A buyer will want the right to end, and stop paying for, the transition services as soon as they are no longer needed (or as soon as the service levels provided by the seller fall below what the buyer expects). A seller may want some certainty as to term especially where it is investing considerable resources into setting up people and process to provide the services. Finding the right balance is not easy, especially when neither party is in the service business. From the buyer’s perspective, it’s ideal to have an early exit option that doesn’t come with fees or strings that change the economics of the main deal.

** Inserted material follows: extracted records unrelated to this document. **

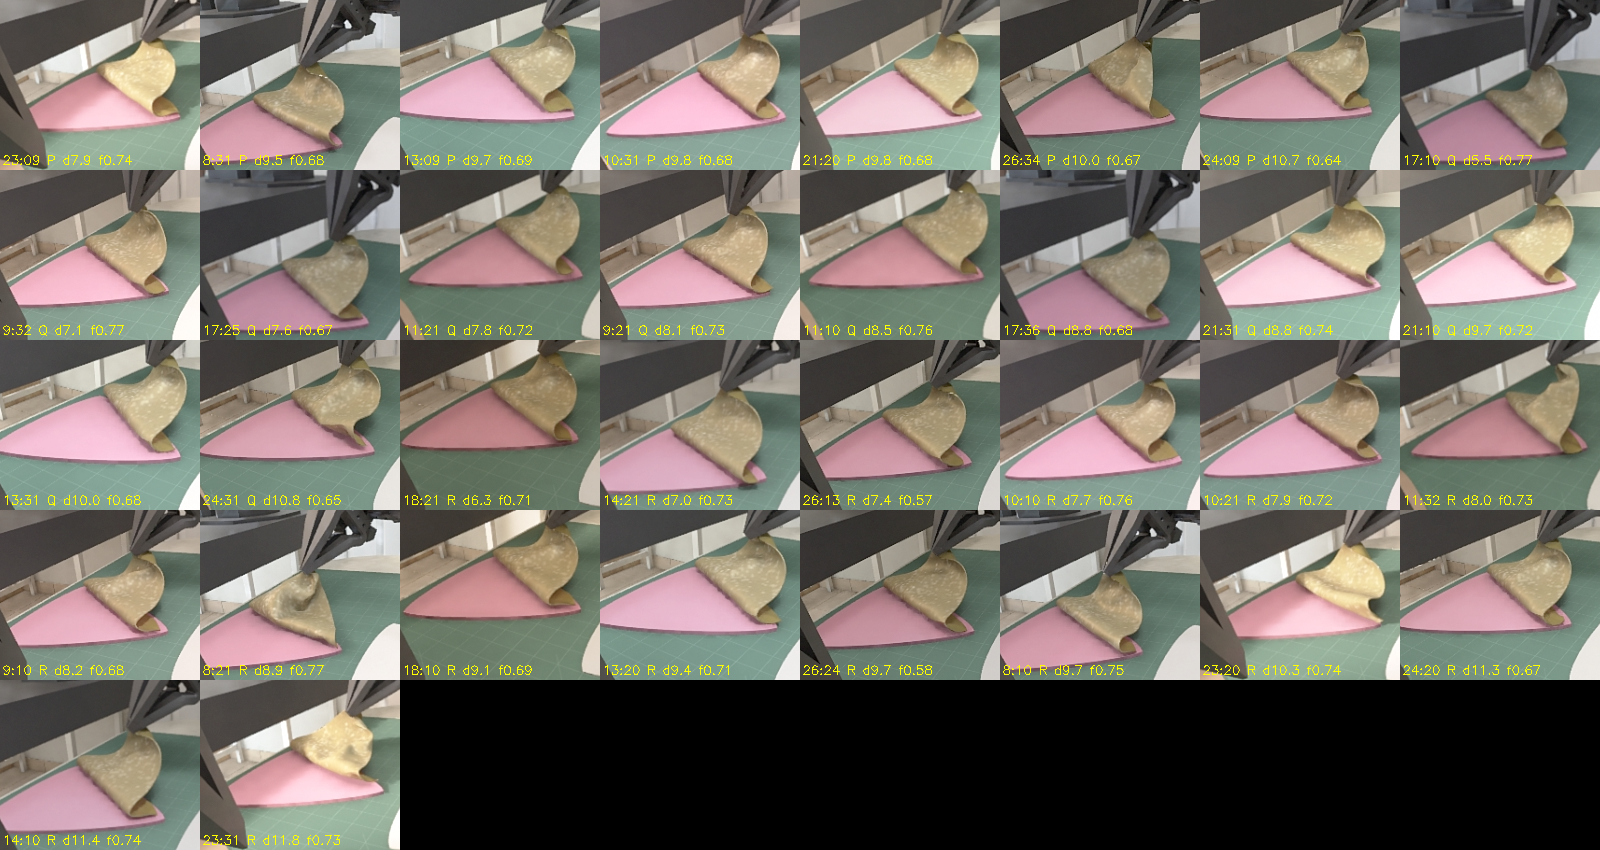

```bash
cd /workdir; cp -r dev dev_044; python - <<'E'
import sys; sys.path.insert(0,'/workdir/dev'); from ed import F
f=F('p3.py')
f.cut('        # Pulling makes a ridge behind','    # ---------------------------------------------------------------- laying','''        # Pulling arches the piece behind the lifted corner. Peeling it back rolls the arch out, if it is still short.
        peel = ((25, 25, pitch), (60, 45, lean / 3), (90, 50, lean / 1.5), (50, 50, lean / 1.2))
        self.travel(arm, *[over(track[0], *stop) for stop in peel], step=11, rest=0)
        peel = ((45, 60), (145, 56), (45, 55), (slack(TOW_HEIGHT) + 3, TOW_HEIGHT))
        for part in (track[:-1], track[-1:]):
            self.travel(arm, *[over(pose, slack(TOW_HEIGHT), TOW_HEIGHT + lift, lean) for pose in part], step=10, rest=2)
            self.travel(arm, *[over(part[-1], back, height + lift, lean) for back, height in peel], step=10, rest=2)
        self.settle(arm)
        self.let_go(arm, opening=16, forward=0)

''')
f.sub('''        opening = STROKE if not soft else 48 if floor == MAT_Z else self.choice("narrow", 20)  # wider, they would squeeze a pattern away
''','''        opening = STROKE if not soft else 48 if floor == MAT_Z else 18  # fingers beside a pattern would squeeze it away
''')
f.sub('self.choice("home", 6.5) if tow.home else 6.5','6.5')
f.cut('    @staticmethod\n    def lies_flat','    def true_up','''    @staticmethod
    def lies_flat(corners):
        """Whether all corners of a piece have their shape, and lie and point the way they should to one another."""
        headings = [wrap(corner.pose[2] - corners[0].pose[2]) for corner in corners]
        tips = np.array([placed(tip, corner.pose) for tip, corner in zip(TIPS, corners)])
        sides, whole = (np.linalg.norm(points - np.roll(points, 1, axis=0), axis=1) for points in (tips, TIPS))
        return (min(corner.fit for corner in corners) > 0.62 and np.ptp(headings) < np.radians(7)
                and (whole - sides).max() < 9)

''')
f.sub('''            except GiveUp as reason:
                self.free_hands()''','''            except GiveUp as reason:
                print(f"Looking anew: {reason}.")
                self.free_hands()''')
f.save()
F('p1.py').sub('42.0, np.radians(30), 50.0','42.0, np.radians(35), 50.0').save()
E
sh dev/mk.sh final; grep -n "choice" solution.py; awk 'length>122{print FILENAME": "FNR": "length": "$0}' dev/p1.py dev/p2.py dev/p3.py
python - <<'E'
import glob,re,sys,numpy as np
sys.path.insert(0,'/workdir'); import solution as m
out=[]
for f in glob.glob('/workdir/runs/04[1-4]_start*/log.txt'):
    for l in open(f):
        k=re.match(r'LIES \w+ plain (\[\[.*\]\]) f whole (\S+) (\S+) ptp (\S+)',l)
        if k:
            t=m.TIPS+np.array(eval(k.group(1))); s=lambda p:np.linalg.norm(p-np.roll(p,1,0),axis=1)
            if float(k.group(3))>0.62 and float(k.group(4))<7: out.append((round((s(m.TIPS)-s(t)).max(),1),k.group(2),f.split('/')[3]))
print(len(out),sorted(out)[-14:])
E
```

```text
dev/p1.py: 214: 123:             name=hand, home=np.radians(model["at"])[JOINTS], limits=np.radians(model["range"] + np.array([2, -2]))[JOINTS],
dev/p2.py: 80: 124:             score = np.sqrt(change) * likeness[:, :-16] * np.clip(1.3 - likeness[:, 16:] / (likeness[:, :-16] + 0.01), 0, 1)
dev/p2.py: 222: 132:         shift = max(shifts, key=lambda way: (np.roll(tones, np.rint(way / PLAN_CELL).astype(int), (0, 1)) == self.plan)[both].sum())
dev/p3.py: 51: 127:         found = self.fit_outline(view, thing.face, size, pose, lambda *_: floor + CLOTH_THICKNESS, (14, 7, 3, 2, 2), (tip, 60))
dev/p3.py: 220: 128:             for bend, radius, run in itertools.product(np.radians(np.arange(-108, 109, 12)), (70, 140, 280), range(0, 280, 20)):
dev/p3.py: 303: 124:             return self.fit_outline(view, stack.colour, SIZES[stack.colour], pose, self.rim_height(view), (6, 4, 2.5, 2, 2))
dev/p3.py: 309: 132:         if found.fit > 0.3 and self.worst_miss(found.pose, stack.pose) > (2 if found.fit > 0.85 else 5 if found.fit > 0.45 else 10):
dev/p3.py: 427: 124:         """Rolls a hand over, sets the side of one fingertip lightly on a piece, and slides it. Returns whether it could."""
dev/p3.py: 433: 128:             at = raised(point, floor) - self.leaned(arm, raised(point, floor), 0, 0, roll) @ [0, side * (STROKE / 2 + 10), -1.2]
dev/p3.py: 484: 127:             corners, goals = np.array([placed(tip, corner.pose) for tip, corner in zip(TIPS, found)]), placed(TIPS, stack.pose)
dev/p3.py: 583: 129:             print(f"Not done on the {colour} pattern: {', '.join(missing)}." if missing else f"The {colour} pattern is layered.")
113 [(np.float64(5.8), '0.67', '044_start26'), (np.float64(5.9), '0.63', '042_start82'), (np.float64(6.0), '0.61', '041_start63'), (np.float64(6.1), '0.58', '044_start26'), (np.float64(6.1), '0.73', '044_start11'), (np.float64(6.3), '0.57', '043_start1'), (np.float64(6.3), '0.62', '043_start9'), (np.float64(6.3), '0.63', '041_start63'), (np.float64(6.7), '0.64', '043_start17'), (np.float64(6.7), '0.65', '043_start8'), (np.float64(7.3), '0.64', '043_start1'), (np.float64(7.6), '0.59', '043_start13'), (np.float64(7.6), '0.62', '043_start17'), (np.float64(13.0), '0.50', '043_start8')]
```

Not so long ago, TSAs commonly had terms measured in months, with six months being long by TSA standards. Today, as a result of the trend toward outsourcing and the expanded use of technology, TSAs can have terms measured in years – terms approaching 2.5 years are not uncommon. Regardless of the term of a TSA, it’s not unusual to see TSAs extended and renewed over and over again as more time is required to deal with, for example, issues of testing, third party contract negotiations, and technology assets/license inventory corrections. So, it’s critical that a buyer have the option to renew at agreed to prices. As well, additional tools can be negotiated into the TSA to ensure the services, however long the period, are implemented in a logical, measurable, objective fashion using, for example, transition plans, acceptance protocols, phased in implementation, and milestones.
7. Human Resources
It’s important for a buyer to ensure that the seller makes sure the right technical and operations people are retained, available and assigned to the task. Not only do those on the inside with systems and operations knowledge need to be involved, they need to have the day-to-day capacity to work with the buyer and provide the services levels to which the seller commits in the TSA. As well, the buyer should consider to what extent its own employees need to be engaged at the seller’s facilities or with the seller’s systems and should consider the practicalities of such engagement.
8. Legal Team
In addition to ensuing that right people are in place to provide the services, it’s important to have the right advisors in place while the TSA is negotiated. In many cases, work on the TSA is best dealt with by in-house counsel in conjunction with technical and business teams given their closeness to the buyer’s existing business and the post-closing operational nature of the terms. In any case, deals can close quickly so it’s important that the TSA not get pushed off as a post-signing or post-closing item. Ideally, if transition services are important to success of the target business, transition terms should form part of the bidding or LOI process. However, working through transition issues and negotiating a TSA can be complicated and time consuming, can lead to additional diligence, and can require a lot of highly technical and specialized input. Because of this, a buyer should ensure that its deal team includes expertise in the areas of law directly applicable to TSAs – including IT, privacy, and commercial law – and ensure that these professionals communicate with the M&A specialists.